Ash managed a faint smirk. "Good to know."

But even Owen's memory was starting to fray at the edges. His jokes about their old missions were getting fuzzier. His nicknames for Ash were gone now, replaced by more distant, formal callsigns.

Like the story of Ash Revenant was slowly being erased, page by page.

After the raid, Ash stood on the edge of the collapsed dungeon, the portal sealed behind them.

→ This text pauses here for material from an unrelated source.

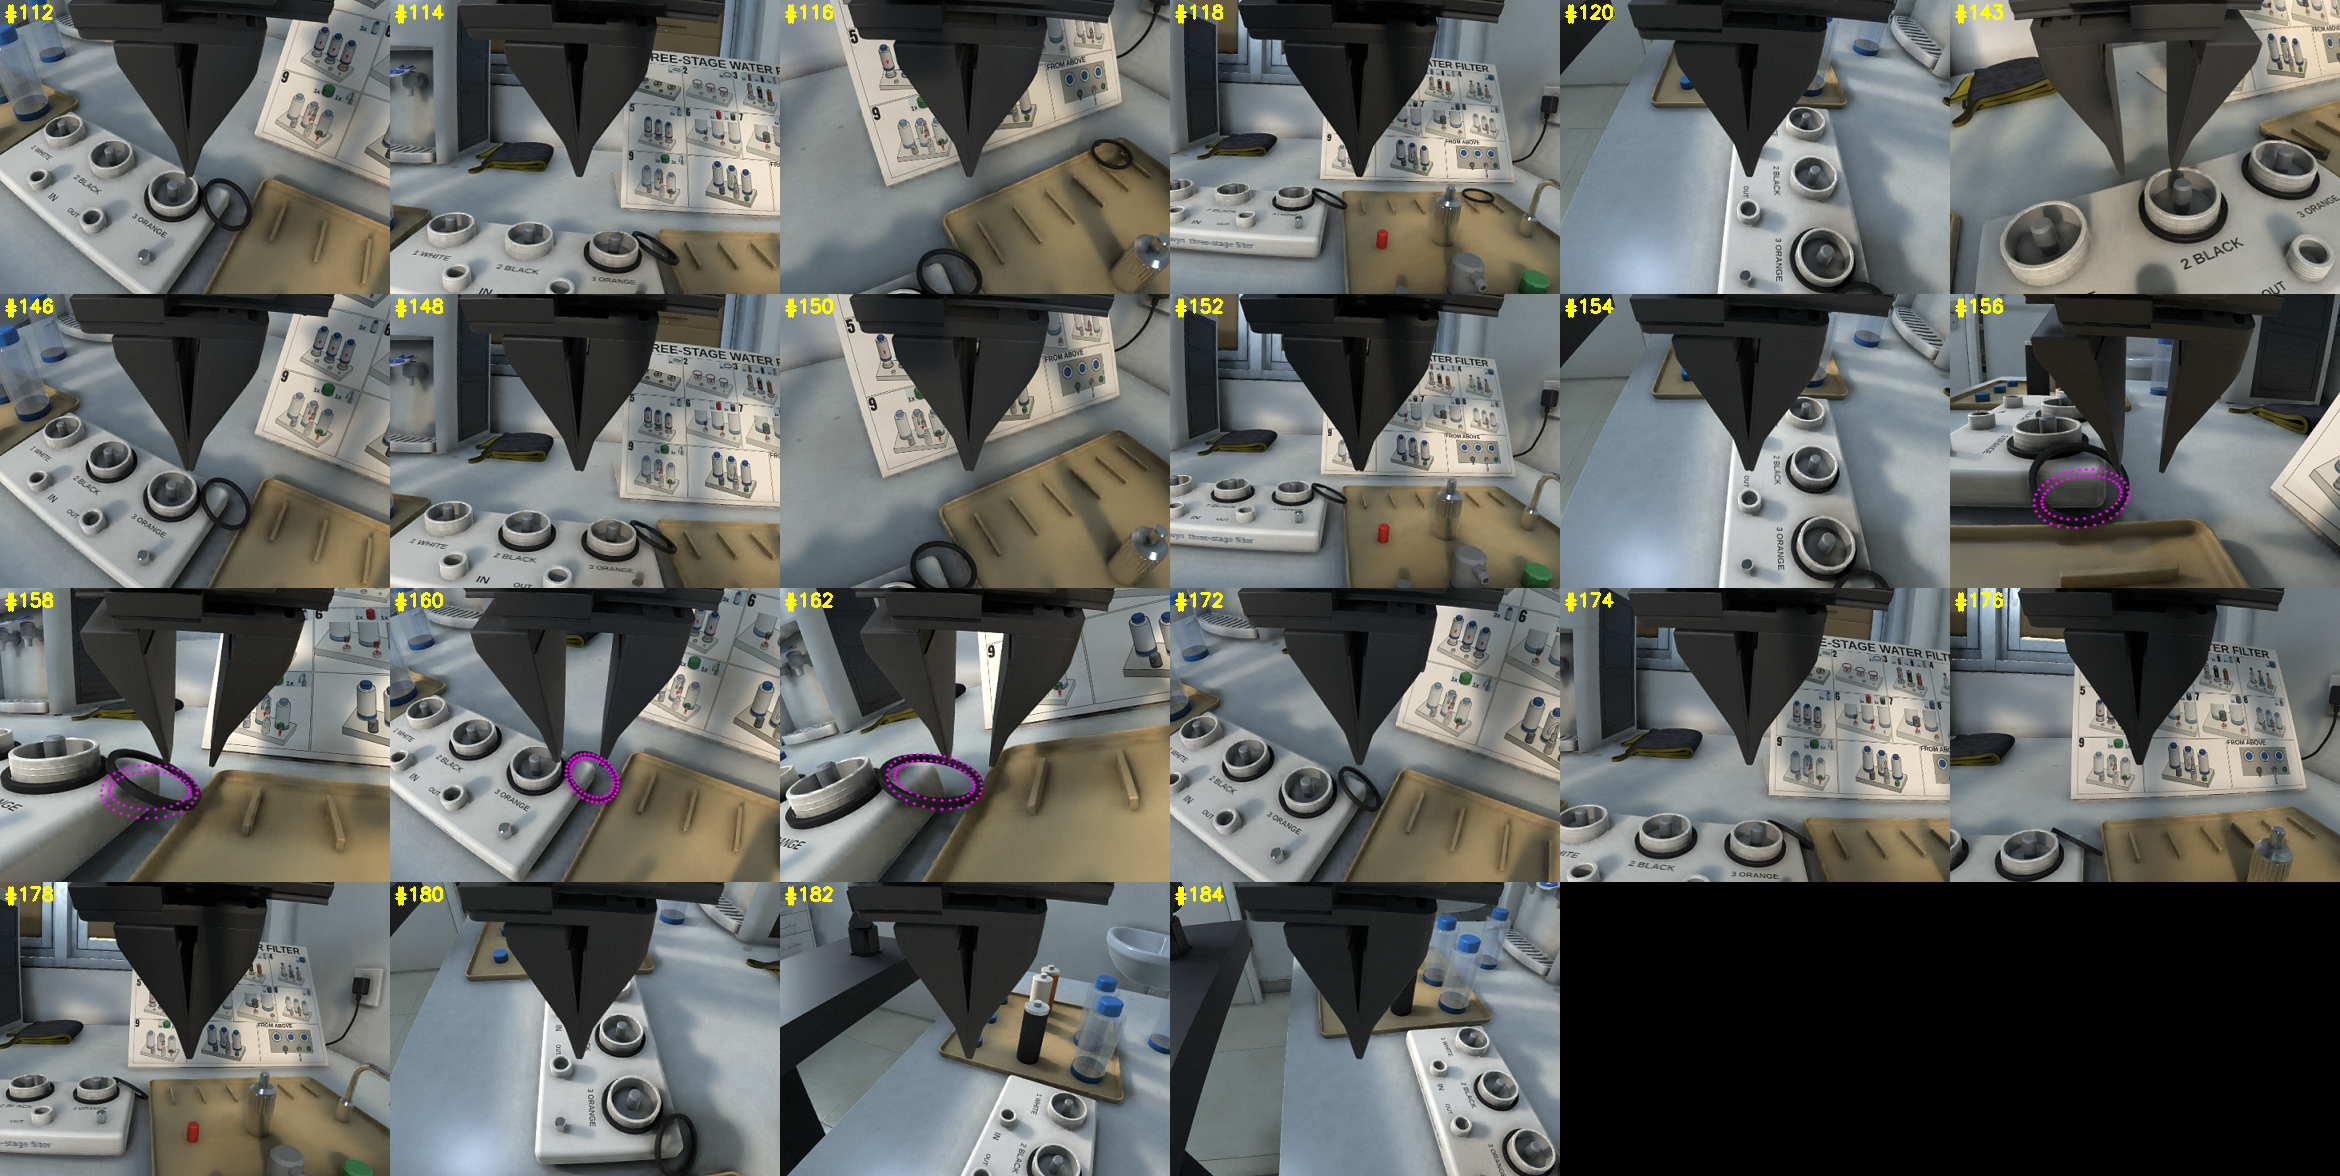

Owen clapped him on the shoulder. "Good work, Revenant. You're always reliable. Never let me down. Though I swear I don't remember when you first joined us—must be getting old."

Ash's throat tightened.

Owen's POV:Reliable, yeah. But… was he always here? I can't picture him at the rookie evaluations. When did I start trusting him this much?

"Yeah," Ash said quietly. "Must be getting old."

That night, he walked the dark streets back to his apartment, the system window blinking quietly in his vision.

[ Regression Count: 37 ][ Memory Loss Spread: Intermediate Stage ][ Forecast: Full Erasure Projected at Regression 50 ]

Ash stared at the numbers. There wasn't any panic. No fear. Just a steady pulse of focus.

The more he regressed, the more the timeline snapped and bent around him.The more he twisted fate, the more the world forgot him.

Family. Friends. Records. History.

It didn't matter to him physically—his body stayed strong, intact, alive.

But socially? Spiritually? He was vanishing.

When he reached his door, there was a note taped to it.

It wasn't Lina's handwriting.

It was from the landlord.

"Apartment unpaid. Belongings cleared. Unknown tenant. Key invalidated."

Ash slipped the crumpled note into his pocket.

Ash's POV:That's fine. I've done this before. I can live without a home. Without people remembering my name. I can keep regressing as long as it takes.

Until I fix it. Until I win. Even if I have to disappear to do it.